Quizá haya sido la primera vez que alguien se ocupó de la identidad latinoamericana.
Simón Bolívar reflexiona sobre las diferentes
razas (negros, indígenas, mestizos, criollos) que componen a esa nueva sociedad, rasgo particular con respecto a Europa, que sin embargo, como se verá muchos años más adelante, en el ensayo de Leopoldo Zea, en la antigüedad se alimentó también de la abundancia de culturas con las que compartía sus inmediaciones.

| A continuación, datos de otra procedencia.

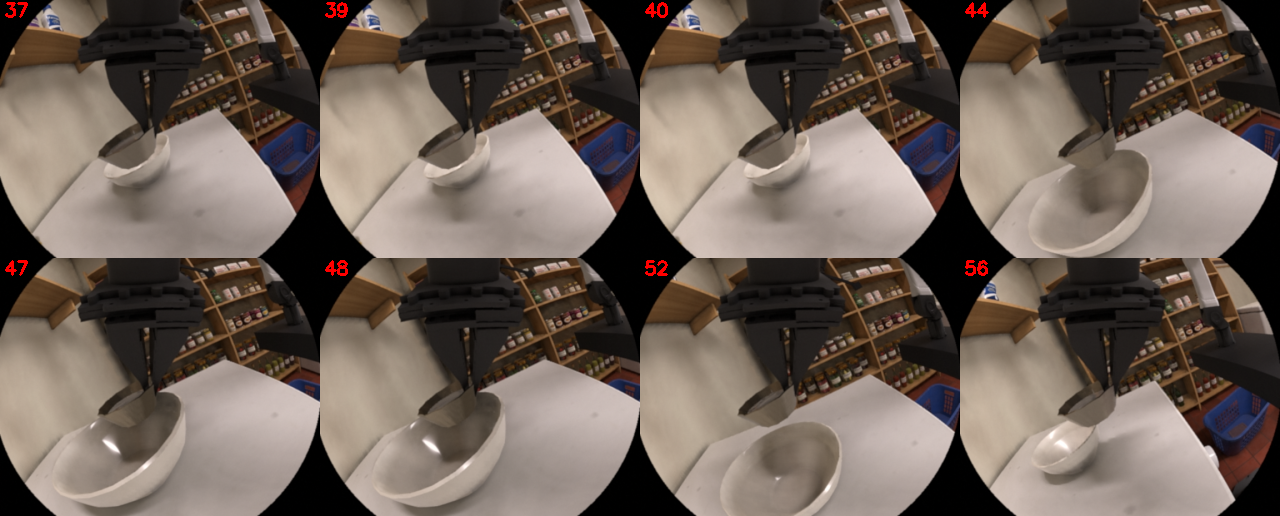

Bolívar plantea los enormes riesgos de la tiranía, en medio de un clima aún oscurecido por las guerras de independencia, y tal vez se anticipa al futuro gobierno, en algunos casos muy sangriento, de la mayoría de los países latinoamericanos, cuyo mayor pecado ha consistido, según él, en digerir dificultosamente las delicias de la libertad. También previene sobre la contraparte muy al estilo de Platón, es decir, acerca de los riesgos de una libertad ilimitada. Sabe que es fundamental para el futuro unificar las razas que conforman eso que llamamos Latinoamérica, y que una vez convertido en un pueblo, por heterogéneo que sea, debe elaborar el tipo de leyes propias a su naturaleza y a sus costumbres, tomando como ejemplo algunos otros países en franca prosperidad, como los Estados Unidos o ciertos países europeos, pero sin imitar al pie de la letra sus leyes, creadas para idiosincrasias distintas.